Mutations in the Ankyrin Repeat Domain of the Human TRPV4 Protein Affect
Binding of ATP: a Combined Molecular Dynamics and Network Analysis Study
Abstract
Molecular dynamics (MD) simulations and residue interaction network
analyses were carried out to investigate how some mutations on the human
TRPV4 ankyrin repeating domain (ARD) change the ATP-binding strengths.

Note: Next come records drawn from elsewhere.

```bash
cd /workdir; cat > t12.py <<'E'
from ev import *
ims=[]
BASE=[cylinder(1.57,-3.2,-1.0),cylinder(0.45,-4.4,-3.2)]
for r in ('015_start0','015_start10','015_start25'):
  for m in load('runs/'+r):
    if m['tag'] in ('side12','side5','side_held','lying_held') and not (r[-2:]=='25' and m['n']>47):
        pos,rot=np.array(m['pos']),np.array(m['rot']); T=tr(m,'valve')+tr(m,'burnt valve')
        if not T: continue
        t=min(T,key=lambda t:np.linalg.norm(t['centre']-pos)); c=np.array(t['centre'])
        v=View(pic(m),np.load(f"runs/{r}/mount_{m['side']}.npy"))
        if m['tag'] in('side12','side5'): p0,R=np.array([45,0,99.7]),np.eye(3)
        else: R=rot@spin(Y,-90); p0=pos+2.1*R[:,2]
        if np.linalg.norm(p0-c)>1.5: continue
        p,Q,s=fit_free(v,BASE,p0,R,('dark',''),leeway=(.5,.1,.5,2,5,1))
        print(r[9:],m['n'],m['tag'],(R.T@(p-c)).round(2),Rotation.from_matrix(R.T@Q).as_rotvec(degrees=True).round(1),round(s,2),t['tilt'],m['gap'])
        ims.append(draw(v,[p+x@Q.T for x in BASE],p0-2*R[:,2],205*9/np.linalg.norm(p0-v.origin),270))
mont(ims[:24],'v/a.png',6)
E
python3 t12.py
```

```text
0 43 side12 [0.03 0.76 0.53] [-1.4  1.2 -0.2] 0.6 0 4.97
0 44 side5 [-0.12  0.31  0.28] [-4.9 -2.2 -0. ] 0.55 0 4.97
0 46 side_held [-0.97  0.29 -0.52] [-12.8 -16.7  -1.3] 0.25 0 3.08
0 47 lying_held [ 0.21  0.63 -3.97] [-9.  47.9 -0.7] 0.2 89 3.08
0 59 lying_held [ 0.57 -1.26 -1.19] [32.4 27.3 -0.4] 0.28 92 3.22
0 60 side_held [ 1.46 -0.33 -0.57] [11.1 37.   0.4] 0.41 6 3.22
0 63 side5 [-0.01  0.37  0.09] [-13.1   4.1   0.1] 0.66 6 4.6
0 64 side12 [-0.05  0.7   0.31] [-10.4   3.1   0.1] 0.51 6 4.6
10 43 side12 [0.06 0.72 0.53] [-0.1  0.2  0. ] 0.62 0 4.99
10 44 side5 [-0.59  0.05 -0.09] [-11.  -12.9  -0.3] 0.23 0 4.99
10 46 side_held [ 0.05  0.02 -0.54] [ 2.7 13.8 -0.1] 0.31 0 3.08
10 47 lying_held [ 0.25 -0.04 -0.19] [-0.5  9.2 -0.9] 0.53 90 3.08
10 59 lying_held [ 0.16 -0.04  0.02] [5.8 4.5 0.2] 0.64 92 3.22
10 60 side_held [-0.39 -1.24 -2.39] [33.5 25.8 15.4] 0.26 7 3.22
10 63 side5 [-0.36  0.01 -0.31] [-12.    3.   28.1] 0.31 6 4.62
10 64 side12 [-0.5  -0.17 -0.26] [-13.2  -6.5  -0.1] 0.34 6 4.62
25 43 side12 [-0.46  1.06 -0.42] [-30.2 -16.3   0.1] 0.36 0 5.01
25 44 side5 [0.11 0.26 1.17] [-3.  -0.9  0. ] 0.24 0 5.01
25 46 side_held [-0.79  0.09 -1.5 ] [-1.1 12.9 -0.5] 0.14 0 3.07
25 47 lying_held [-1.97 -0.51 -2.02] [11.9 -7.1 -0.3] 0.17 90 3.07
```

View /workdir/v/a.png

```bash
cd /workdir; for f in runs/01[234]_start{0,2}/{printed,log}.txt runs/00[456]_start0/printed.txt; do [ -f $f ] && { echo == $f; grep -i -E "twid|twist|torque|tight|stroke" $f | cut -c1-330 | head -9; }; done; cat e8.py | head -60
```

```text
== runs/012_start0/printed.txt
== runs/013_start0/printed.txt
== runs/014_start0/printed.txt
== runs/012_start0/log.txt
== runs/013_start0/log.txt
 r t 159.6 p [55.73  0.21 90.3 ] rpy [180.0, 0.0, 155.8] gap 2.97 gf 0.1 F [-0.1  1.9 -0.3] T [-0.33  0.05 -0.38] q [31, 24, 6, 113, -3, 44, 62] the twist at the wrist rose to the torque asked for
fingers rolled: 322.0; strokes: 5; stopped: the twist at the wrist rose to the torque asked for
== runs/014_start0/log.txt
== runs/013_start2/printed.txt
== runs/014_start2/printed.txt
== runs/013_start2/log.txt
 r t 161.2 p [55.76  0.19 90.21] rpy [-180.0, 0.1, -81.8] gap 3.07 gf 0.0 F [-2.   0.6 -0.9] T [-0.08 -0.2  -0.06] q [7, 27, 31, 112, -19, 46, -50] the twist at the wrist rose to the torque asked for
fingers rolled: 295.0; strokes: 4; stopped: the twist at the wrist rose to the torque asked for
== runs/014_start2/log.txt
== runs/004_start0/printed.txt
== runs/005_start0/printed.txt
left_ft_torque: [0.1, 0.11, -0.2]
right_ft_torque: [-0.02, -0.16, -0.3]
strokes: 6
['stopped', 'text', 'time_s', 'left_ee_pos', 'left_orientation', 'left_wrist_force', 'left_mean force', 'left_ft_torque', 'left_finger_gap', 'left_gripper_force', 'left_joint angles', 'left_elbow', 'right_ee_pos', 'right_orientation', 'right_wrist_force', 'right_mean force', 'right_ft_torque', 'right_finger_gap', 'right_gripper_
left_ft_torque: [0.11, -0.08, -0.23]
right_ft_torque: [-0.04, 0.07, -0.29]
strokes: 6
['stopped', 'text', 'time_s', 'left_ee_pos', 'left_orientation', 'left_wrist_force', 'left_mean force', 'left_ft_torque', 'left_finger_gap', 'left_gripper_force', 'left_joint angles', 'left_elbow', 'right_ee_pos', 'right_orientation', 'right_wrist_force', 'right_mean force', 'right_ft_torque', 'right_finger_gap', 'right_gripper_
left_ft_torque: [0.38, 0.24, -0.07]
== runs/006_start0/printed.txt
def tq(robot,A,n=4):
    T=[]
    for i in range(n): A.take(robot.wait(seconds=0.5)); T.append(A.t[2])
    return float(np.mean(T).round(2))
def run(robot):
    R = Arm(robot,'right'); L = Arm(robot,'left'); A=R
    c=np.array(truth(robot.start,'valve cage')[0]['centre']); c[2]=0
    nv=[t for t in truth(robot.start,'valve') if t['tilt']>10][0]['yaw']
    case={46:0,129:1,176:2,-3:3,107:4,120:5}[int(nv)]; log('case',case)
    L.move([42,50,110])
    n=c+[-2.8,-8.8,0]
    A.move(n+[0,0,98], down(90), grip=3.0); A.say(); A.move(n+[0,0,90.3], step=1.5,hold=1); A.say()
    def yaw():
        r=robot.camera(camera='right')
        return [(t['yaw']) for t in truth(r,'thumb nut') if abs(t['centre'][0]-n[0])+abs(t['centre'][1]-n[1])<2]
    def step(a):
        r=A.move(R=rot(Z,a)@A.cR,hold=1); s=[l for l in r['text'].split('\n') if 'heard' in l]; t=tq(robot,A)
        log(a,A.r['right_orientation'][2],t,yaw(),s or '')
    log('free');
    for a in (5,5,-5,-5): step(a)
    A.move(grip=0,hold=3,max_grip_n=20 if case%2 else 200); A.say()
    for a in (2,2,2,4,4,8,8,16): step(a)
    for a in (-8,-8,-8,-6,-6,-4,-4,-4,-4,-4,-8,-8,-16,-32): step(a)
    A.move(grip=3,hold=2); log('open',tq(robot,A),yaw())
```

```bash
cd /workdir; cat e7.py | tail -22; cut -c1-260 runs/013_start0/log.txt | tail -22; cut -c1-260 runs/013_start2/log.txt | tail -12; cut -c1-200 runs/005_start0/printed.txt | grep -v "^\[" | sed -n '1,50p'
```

Contact residue interaction networks (RINs) generated from the MD
simulation trajectories are connected graphs with the ATP nodes having
high importance. Besides four ATP-binding residues identified in early
researches, extra ATP-binding residues are found for the wild type and
mutant human TRPV4 ARDs based on the contact RIN results. Analyses of
the first neighbor lists of the ATP nodes in contact RINs, and
visualization of the average structures help to locate two distinct
ATP-binding areas for different groups of mutants, with the wild type,
K197R, R269H, V342F mutants in the first group, and E183K, E278K and
R232C in the second. Further dihedral angle analyses, PCA analyses and
mutation-site first-neighbor analyses demonstrate that the mutations
usually cause remote interaction changes to the mutation sites, alter
the collaborative behaviors of different domains of the human TRPV4 ARD,
and eventually affect the ATP-binding strengths.